CAPE COD (I): HACE 150 AÑOS


"Cape Cod is Thoreau's sunniest, happiest book. It bubbles over with jokes, puns, tall tales, and genial good humor the model to which all new books about the Cape are still compared." - Walter Harding





El marinero que hace su puerto más seguro en el Cielo quizás les parece a sus amigos en la tierra que ha naufragado, porque consideran el puerto de Boston el lugar más seguro (...)
El viento más fuerte no puede rendir un Espíritu, es un aliento del Espíritu. El propósito de un hombre justo no puede ser partido sobre cualquier Grampus o material de rocas, sino que por sí mismo deshará rocas hasta que tenga éxito.

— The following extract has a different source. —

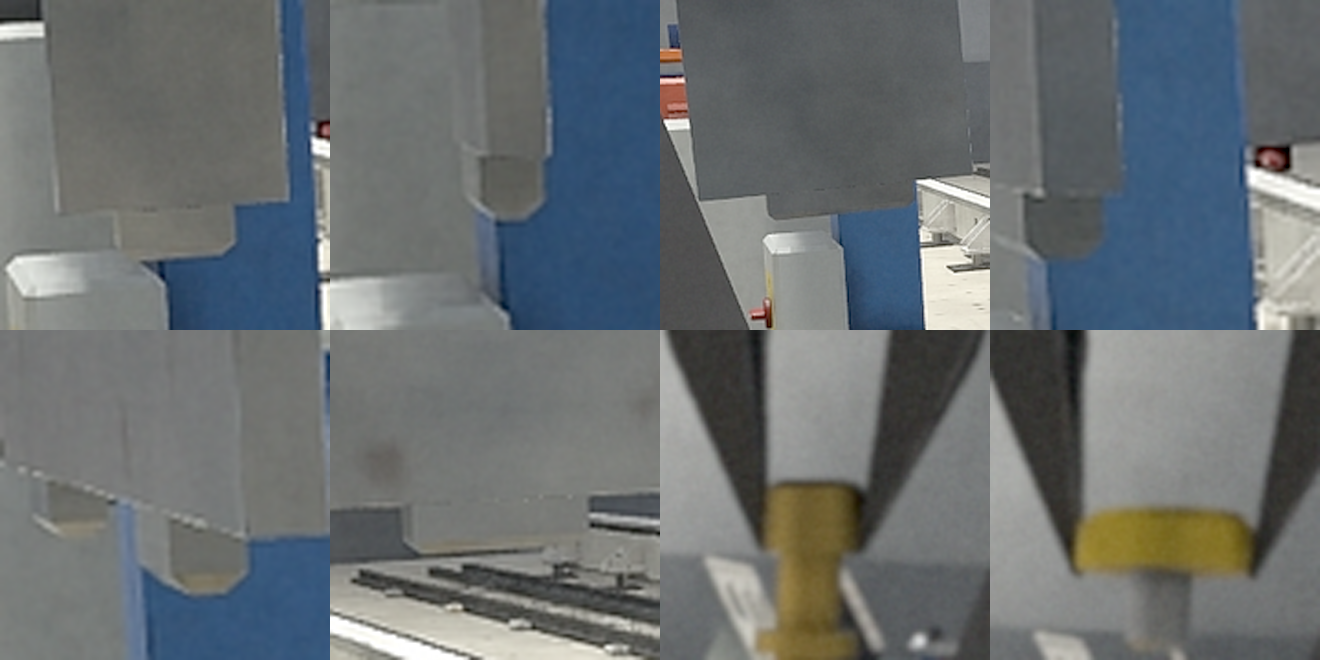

HDT (Cape Cod, The Shipwreck)



[20] Why care for these dead bodies? They really have no friends but the worms or fishes. Their owners were coming to the New World, as Columbus and the Pilgrims did, — they were within a mile of its shores; but, before they could reach it, they emigrated to a newer world than ever Columbus dreamed of, yet one of whose existence we believe that there is far more universal and convincing evidence — though it has not yet been discovered by science — than Columbus had of this; not merely mariners' tales and some paltry drift-wood and sea-weed, but a continual drift and instinct to all our shores. I saw their empty hulks that came to land; but they themselves, meanwhile, were cast upon some shore yet further west, toward which we are all tending, and which we shall reach at last, it may be through storm and darkness, as they did. No doubt, we have reason to thank God that they have not been "shipwrecked into life again." The mariner who makes the safest port in Heaven, perchance, seems to his friends on earth to be shipwrecked, for they deem Boston Harbor the better place; though perhaps invisible to them, a skilful pilot comes to meet him, and the fairest and balmiest gales blow off that coast, his good ship makes the land in halcyon days, and he kisses the shore in rapture there, while his old hulk tosses in the surf here. It is hard to part with one's body, but, no doubt, it is easy enough to do without it when once it is gone. All their plans and hopes burst like a bubble! Infants by the score dashed on the rocks by the enraged Atlantic Ocean! No, no! If the St. John did not make her port here, she has been telegraphed there. The strongest wind cannot stagger a Spirit; it is a Spirit's breath. A just man's purpose cannot be split on any Grampus or material rock, but itself will split rocks till it succeeds.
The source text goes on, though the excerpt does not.